The project has fully achieved its objectives and milestones for the period. In details,
• Task 1 proposed optimal video quality allocation to reduce the required bandwidth of traffic video transmission without noticeable visual quality degradation. Specifically, the fellow first conducted a comprehensive survey on the existing Quality of Experience (QoE) model for video services, which can be classified into subjective test, objective quality model, and data-driven quality model. Then the fellow proposed to allocate dif-ferent qualities to different macroblocks within the traffic monitoring video to reduce the required bandwidth without noticeable visual quality degradation, which conforms to the feature of the human visual system and the network bandwidth constraints.
Related research results have been published in IUCC 2021.
R. Zhang, X. Zhang*, P. Guo, Q. Fan, H. Yin, and Z. Ma, "QoE Models for Online Video Streaming," 20th International Conference on Ubiquitous Computing and Communications (IUCC/CIT/DSCI/SmartCNS), London, United Kingdom, pp. 32-39, 2021.
• Task 2 proposed neural end-to-end video processing to enhance video quality under bandwidth-limited networks. Specifically, the fellow proposed a residual neural network-based collaborative video processing (CVP) system to trade the computational capability at client-end for QoE improvement via a learned resolution scaling system. Then the fellow proposed a novel raw image-based video analysis framework to perform high-level semantic understanding and low-level compression using RAW images, further reducing the required bandwidth for RGB-based video streaming.
Related research results have been published in IEEE TMC 2023.
W. Miao, G. Min, X. Zhang*, Z. Zhao, J. Hu. Performance Modelling and Quantitative Analysis of Vehicular Edge Computing With Bursty Task Arrivals. IEEE Transactions on Mobile Computing 22(2): 1129-1142 (2023)
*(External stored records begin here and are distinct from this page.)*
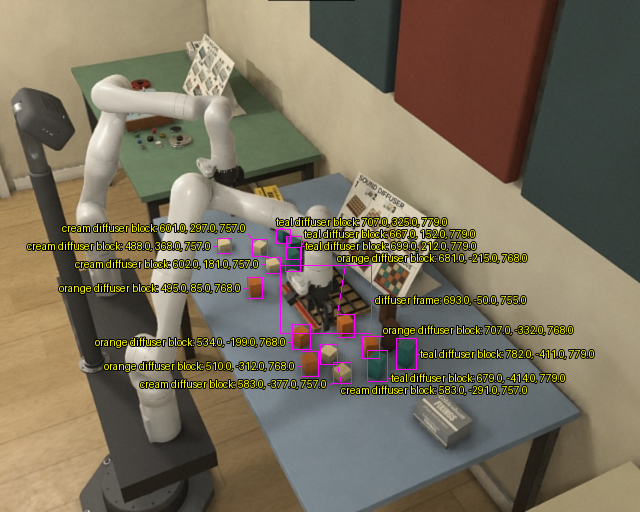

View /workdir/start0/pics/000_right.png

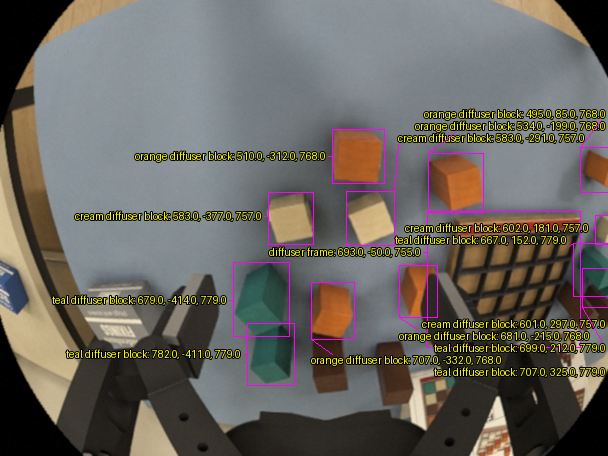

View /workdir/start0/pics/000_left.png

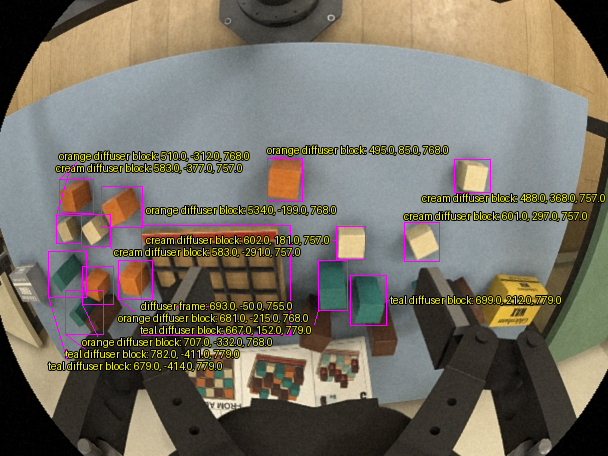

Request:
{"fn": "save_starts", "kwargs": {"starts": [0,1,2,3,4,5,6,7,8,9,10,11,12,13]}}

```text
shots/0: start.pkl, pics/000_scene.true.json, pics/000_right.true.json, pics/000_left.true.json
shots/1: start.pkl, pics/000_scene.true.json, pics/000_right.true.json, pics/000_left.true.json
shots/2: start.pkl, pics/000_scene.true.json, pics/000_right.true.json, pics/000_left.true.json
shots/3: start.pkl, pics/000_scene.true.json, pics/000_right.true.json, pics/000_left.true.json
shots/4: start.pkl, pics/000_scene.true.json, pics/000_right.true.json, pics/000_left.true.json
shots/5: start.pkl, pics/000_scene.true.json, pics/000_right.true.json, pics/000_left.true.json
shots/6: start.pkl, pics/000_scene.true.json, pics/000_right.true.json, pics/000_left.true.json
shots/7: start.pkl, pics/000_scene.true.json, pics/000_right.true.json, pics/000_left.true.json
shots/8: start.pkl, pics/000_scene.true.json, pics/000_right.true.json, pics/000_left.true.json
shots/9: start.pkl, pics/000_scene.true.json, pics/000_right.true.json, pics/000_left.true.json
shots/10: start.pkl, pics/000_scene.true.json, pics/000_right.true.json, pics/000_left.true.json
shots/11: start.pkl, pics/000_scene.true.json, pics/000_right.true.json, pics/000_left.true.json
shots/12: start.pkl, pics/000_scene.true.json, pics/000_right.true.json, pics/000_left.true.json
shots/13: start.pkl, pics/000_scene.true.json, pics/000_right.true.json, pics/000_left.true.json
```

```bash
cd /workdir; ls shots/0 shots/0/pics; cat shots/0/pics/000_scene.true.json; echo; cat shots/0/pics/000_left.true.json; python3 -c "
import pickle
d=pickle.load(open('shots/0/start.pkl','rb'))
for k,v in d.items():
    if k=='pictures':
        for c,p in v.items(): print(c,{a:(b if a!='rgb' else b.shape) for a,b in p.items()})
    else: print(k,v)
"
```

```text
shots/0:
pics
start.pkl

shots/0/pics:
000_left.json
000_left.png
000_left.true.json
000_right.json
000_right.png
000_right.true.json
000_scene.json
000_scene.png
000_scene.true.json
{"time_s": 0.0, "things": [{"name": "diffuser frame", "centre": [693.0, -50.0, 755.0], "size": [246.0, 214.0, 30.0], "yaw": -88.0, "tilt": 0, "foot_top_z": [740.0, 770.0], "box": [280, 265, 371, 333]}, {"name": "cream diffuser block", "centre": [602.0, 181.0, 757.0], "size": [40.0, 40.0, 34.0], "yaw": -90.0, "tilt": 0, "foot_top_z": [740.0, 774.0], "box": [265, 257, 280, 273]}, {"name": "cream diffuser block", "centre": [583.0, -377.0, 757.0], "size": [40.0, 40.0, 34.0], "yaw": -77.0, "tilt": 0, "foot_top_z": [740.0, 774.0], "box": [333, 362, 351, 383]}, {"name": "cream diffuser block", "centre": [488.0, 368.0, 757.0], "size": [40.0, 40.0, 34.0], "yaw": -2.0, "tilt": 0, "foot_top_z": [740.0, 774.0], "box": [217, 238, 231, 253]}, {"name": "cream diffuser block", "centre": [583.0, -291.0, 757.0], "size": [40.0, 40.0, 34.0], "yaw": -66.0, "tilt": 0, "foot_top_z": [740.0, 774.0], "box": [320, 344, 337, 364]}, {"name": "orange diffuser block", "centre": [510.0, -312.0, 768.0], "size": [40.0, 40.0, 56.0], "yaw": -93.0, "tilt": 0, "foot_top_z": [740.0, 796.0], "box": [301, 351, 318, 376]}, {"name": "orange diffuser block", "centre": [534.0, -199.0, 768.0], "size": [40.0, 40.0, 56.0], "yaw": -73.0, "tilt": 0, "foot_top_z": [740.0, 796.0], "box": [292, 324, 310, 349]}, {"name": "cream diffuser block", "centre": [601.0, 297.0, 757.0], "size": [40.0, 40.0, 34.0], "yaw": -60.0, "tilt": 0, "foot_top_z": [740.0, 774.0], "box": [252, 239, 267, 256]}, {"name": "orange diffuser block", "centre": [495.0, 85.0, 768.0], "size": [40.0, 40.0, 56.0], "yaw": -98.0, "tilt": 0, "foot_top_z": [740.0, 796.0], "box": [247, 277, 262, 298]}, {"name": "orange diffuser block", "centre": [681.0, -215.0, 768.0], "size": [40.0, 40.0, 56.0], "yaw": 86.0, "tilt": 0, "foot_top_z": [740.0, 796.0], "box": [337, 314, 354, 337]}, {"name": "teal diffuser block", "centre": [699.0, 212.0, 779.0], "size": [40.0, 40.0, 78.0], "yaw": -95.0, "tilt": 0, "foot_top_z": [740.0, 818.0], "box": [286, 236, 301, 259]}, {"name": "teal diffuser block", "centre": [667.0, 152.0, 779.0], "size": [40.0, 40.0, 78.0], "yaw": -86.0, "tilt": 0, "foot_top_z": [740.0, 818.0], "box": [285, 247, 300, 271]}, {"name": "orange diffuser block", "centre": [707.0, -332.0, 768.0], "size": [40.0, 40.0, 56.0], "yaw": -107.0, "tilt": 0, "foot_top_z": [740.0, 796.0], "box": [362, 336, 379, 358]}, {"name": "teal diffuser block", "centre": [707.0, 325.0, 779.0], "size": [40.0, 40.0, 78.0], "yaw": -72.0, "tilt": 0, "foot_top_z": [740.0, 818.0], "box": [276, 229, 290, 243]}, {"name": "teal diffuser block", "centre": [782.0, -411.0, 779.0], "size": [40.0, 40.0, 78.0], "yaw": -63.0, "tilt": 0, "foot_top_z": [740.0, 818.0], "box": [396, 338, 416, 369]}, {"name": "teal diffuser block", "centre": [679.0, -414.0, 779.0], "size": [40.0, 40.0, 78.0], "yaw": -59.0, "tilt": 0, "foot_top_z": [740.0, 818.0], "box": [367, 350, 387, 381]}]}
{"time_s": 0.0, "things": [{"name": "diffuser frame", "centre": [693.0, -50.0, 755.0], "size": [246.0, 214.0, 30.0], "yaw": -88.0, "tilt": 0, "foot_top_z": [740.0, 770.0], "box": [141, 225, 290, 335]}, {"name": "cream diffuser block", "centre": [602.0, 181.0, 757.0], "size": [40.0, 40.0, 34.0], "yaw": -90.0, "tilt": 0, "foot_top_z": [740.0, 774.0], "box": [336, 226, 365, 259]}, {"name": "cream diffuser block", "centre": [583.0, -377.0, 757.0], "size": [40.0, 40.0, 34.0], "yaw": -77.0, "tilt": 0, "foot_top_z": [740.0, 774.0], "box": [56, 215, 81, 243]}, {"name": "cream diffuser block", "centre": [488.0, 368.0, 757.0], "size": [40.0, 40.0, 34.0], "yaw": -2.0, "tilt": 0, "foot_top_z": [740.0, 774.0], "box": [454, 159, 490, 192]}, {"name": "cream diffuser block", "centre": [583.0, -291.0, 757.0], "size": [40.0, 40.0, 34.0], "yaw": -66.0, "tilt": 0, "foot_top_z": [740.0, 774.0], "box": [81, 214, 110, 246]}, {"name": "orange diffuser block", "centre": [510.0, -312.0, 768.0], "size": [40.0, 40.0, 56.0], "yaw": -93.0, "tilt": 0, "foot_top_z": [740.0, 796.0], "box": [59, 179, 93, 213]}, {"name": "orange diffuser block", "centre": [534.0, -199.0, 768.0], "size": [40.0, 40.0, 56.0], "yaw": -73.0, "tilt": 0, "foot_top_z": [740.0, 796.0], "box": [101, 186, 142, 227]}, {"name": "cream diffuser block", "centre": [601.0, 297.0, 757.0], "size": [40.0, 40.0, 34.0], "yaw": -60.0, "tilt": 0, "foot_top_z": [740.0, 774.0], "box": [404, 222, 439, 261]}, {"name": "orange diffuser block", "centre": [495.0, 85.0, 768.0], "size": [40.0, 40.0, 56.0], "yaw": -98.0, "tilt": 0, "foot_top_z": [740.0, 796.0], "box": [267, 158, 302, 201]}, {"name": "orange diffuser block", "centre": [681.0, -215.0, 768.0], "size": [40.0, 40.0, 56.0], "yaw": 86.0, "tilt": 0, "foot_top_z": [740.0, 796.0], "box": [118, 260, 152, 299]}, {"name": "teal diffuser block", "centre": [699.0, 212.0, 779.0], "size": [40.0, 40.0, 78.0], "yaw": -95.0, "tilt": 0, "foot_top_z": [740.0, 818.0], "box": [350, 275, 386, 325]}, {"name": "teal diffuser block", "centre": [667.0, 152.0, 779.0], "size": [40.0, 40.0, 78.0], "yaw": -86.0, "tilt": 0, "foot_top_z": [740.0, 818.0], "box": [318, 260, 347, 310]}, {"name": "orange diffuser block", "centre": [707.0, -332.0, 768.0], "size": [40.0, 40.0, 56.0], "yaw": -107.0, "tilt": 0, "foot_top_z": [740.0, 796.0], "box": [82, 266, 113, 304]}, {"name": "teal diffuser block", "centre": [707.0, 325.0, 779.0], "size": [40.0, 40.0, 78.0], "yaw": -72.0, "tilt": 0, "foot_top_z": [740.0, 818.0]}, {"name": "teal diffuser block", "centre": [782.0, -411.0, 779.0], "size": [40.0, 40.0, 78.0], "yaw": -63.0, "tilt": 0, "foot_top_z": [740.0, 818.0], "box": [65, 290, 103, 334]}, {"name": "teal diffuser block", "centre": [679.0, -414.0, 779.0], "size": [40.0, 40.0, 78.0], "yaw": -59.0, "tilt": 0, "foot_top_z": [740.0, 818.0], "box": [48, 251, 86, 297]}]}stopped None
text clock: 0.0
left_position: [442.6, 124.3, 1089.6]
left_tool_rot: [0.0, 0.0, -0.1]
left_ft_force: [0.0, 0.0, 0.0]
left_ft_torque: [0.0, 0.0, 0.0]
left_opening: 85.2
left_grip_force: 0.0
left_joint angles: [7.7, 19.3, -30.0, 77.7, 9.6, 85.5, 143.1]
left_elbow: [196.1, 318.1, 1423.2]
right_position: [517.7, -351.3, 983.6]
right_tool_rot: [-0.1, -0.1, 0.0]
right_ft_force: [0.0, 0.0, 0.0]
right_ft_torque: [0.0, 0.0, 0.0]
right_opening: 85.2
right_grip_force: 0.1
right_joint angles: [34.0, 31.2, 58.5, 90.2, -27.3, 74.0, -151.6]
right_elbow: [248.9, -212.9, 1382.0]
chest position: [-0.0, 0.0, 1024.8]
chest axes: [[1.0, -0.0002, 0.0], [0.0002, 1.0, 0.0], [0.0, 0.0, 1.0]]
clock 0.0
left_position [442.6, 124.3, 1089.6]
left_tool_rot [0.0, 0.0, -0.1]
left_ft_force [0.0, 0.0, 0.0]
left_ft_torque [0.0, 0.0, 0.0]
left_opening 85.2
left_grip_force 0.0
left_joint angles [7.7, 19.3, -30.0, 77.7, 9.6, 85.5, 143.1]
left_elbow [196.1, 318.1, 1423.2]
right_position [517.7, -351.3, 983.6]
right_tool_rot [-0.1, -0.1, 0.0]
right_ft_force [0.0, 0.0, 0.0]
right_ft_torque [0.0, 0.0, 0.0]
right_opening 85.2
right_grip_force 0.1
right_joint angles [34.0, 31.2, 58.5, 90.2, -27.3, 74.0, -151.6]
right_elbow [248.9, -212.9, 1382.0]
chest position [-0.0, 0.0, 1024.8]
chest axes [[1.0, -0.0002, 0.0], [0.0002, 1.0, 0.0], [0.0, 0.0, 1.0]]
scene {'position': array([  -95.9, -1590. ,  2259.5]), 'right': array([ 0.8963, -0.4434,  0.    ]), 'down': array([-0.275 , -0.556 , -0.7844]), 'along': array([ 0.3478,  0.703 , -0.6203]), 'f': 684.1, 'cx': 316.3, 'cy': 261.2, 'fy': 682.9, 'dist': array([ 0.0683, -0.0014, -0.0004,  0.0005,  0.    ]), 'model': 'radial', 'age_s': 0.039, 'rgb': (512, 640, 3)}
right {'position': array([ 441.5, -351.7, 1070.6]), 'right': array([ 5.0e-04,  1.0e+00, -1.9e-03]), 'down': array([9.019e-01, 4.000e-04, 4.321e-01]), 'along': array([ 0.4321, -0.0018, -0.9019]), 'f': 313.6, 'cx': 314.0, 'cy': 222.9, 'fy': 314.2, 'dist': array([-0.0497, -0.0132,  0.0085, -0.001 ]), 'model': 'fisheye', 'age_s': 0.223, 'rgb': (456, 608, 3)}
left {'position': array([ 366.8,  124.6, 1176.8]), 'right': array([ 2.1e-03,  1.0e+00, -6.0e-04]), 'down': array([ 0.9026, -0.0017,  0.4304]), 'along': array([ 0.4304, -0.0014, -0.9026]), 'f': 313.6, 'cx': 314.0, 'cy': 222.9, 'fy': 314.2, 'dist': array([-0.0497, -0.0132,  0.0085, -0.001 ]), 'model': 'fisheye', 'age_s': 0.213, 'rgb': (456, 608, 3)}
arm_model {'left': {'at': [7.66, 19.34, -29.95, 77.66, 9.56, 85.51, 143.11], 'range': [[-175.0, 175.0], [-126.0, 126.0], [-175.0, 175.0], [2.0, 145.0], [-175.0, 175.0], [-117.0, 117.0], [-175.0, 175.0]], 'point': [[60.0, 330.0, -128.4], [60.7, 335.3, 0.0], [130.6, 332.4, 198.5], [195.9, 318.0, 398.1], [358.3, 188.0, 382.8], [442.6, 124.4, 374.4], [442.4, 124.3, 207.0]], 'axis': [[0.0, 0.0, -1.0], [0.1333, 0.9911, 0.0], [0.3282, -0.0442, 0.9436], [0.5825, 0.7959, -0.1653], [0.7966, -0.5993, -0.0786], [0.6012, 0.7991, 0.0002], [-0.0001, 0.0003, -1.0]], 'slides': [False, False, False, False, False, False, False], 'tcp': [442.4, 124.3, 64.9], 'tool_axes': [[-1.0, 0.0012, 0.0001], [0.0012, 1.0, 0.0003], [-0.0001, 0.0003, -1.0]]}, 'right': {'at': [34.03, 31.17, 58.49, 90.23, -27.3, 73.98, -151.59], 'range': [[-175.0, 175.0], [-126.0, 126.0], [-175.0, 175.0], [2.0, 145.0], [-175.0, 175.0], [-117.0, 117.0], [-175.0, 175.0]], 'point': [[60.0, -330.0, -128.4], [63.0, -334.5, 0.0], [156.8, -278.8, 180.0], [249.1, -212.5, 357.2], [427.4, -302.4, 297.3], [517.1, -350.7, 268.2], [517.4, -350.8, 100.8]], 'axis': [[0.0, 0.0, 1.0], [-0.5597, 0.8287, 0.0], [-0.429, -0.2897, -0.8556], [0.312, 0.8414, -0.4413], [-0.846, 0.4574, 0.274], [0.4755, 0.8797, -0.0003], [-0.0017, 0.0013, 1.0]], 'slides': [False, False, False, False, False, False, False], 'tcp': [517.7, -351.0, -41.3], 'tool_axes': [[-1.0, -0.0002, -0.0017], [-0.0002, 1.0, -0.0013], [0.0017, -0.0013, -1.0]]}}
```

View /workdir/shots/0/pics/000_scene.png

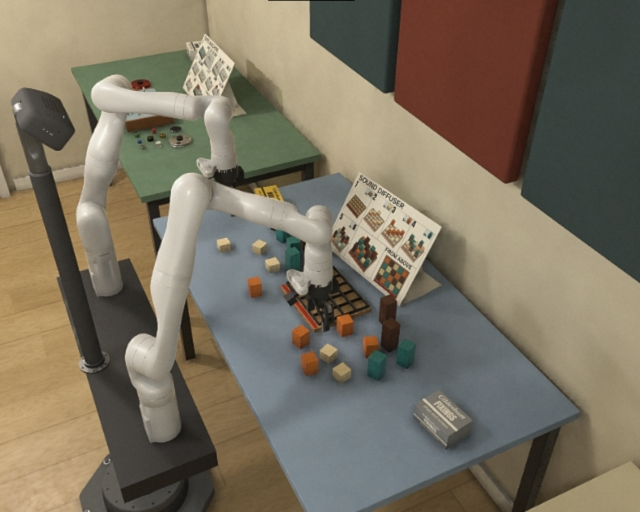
• Task 3 designed adaptive video bitrate by using a reinforcement learning-based method, thus accommodating the unexpected network dynamics and guaranteeing users’ QoE. Specifically, the fellow first introduced a lightweight and scalable framework called DMS, for accurate statistical latency measurement on the Internet. Based on the accurate network awareness, the fellow proposed a lightweight Deep Reinforcement Learning (DRL)-based approach to enhance the quality of the video ingestion process of a traffic monitoring system by adjusting the video bitrate adaptively in a real-time manner.
Related research results have been published in IEEE TII 2022 and ACM TOSN 2022.
X. Zhang, G. Min, Q. Fan, H. Yin, D. O. Wu, Z. Ma. A Light-Weight Statistical Latency Measurement Platform at Scale. IEEE Trans. Ind. Informatics 18(2): 1186-1196, 2022.
X. Zhang, Y. Zhao, G. Min, W. Miao, H. Huang, Z. Ma. Intelligent Video Ingestion for Real-time Traffic Monitoring. ACM Trans. Sens. Networks 18(3): 47:1-47:13, 2022.
• Task 4 mainly adopted the results obtained in Task 1 to Task 3 and developed an AI-empowered metaverse prototype for smart cities and beyond. The prototype can provide immersive and personalized experiences to users, thus can accommodate various prospective applications, ranging from smart cities, online education, healthcare, and manufacturing, to real estate.
Related research results have been published in IEEE Communication Magazine 2023.
X. Zhang, G. Min, T. Li, Z. Ma, X. Cao, S. Wang. AI and Blockchain Empowered Metaverse for Web 3.0: Vision, Architecture, and Future Directions. IEEE Communication Magazine 61(8): 60-66, 2023.